Les feuilles séchées sont empilées en plusieurs tas formant ce que l’on appelle les gavillas. Elles sont ensuite transportées dans le centre de sélection (l’escogida) où elles sont recouvertes de tissus. Un processus naturel de fermentation débute alors, déclenché par le peu d’humidité qui est resté piégé dans les feuilles. En fait, le déroulement de la fermentation est exactement identique à celle qui se produit lors de la fabrication d’un compost par un particulier dans son jardin.
L’évaporation et la compression sont à l’origine de la production de chaleur et donc d’une hausse de température et donc d’une dégradation des micro-organismes contenus dans les feuilles. Un contrôle régulier est impératif pour s’assurer que le niveau de fermentation attendu n’est pas dépassé. À noter que les feuilles qui se trouvaient au sommet des plantes de tabac doivent fermenter plus longtemps que les autres, car elles sont plus épaisses et plus huileuses.

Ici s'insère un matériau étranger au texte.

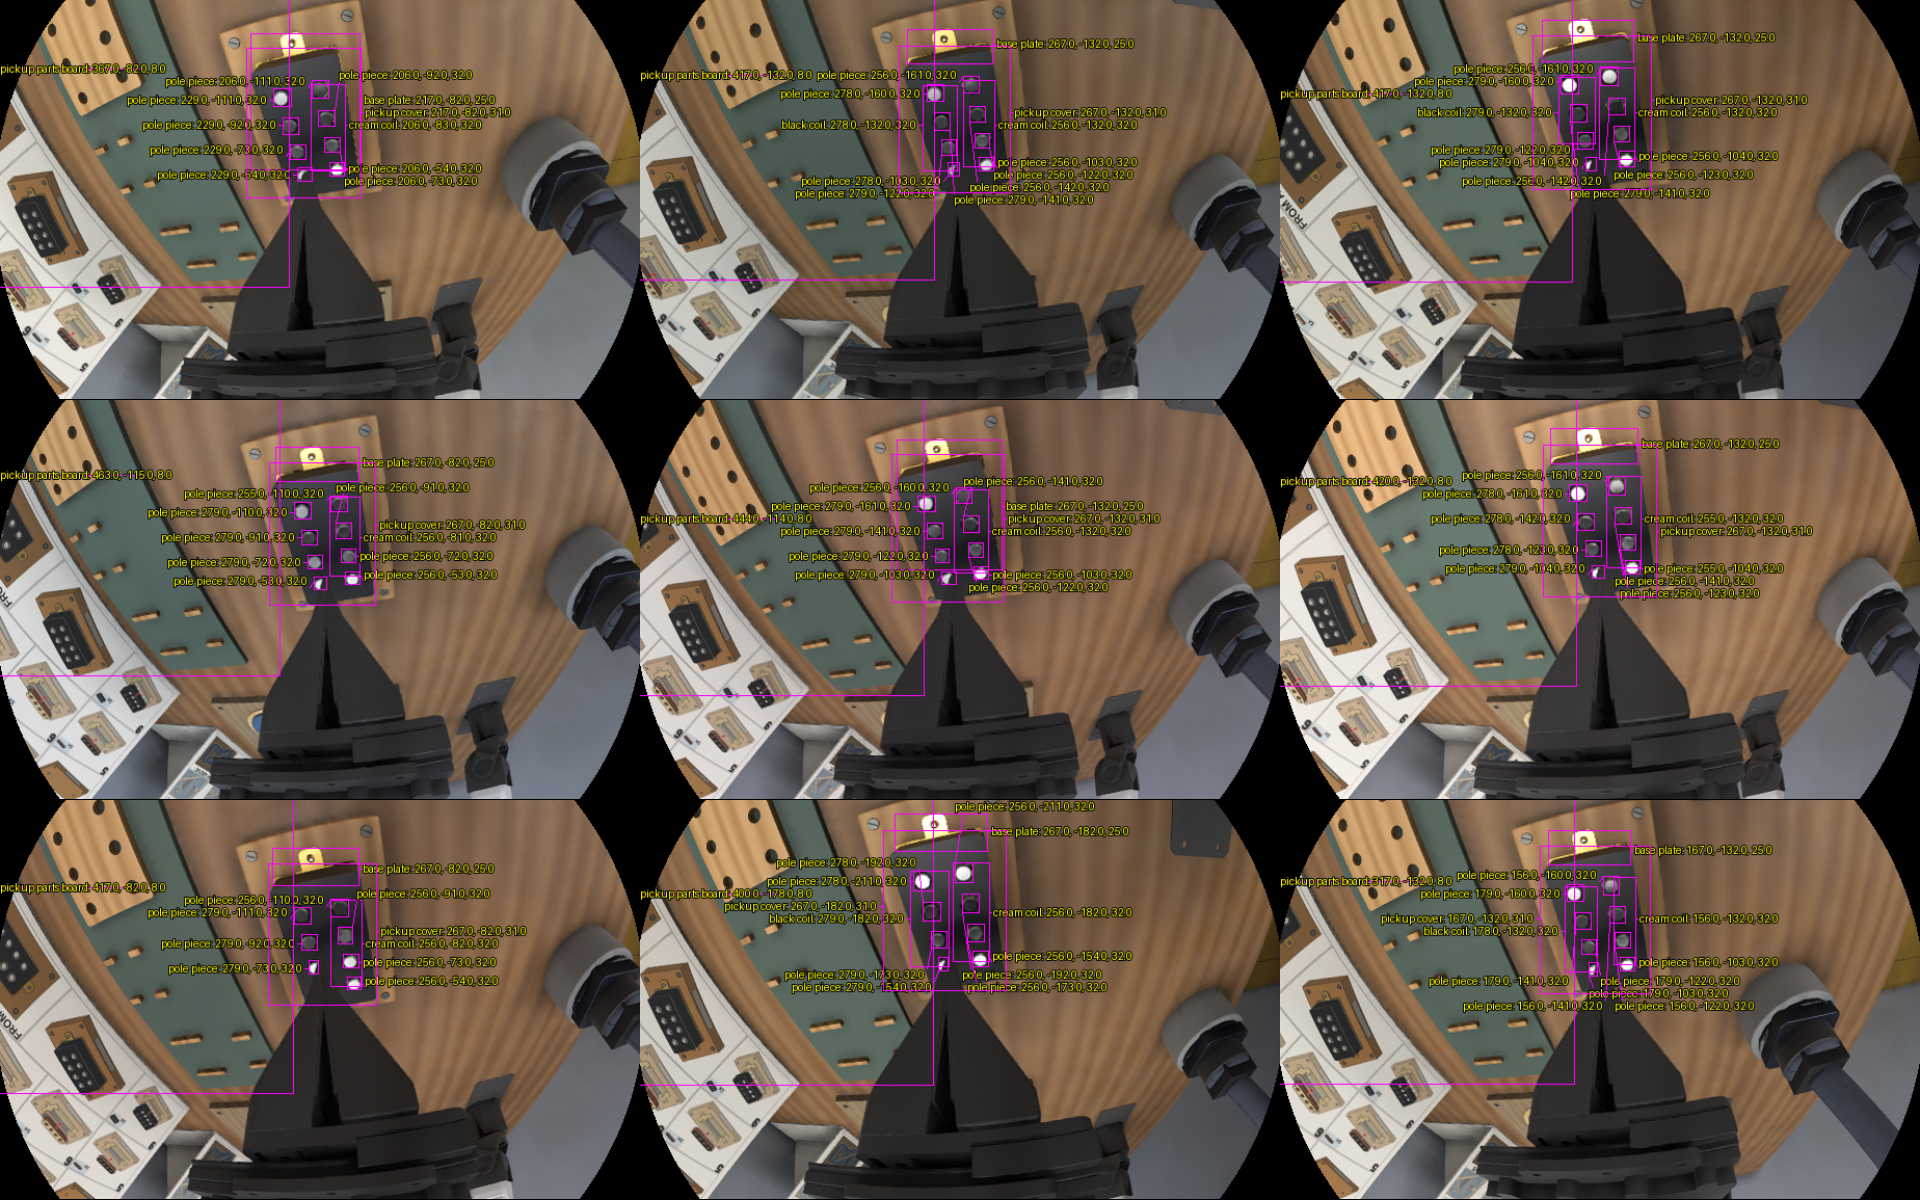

La fermentation des feuilles est fondamentale si l’on souhaite obtenir des cigares de grande qualité. Cette étape entraîne l’élimination de toutes les impuretés, atténue l’acidité, baisse le taux de nicotine et réduit la quantité de goudron. Par la même occasion, l’arôme des feuilles de tripe est adouci tandis que les feuilles de capes héritent d’une couleur harmonieuse.
Les feuilles provenant des plantations en plein air sont classées en trois tailles, car elles contribueront à l’élaboration de la sous-cape et des trois parties (ou tiempos) de la tripe (ligero, seco et volado également appelés fortaleza 1, fortaleza 2 et fortaleza 3). Les feuilles cueillies au niveau des pieds des plantes de tabac servent à obtenir le volado à l’arôme léger. Il faut savoir que les meilleures feuilles de volado sont retenues pour la constitution de la sous-cape. Les feuilles prélevées dans la partie médiane vont constituer le seco dont les arômes se déploient avec une intensité modérée. Enfin, les feuilles du sommet composent le ligero qui laisse échapper un riche bouquet d’arômes copieux. Toutes ces feuilles vont ensuite subir l’écôtage.
Cette seconde fermentation concerne uniquement les feuilles pour la tripe et la sous-cape. Les piles de feuilles sont beaucoup plus grandes que lors de la première fermentation. Le processus prend également plus de temps et se déroule à des températures plus élevées. Comme durant la fermentation initiale, les épaisses feuilles gorgées d’arômes restent plus longtemps en fermentation tandis que les feuilles les plus fines, et qui sont les moins parfumées, sont fermentées sur une durée plus courte. La température est rigoureusement surveillée. Lorqu’elle devient trop élevée, il faut défaire les piles afin de refroidir les feuilles. Au moment de reconstituer les piles, il convient d’inverser l’emplacement des feuilles : celles qui étaient au-dessus sont renvoyées en dessous et inversement.
Une fois l’ultime fermentation achevée, on passe au vieillissement des feuilles de la sous-cape et de la tripe. Mais avant, elles sont disposées une à une sur des étagères durant quelques jours pour être aérées et surtout, séchées. Elles sont ensuite emballées puis envoyées à l’entrepôt de stockage où les y attendent depuis un moment les feuilles de cape. Les feuilles les plus aromatisées sont vieillies les plus longtemps tandis que le vieillissement est plus court pour les feuilles les moins riches en arômes. D’une manière générale, une très longue maturation améliore considérablement les qualités des feuilles.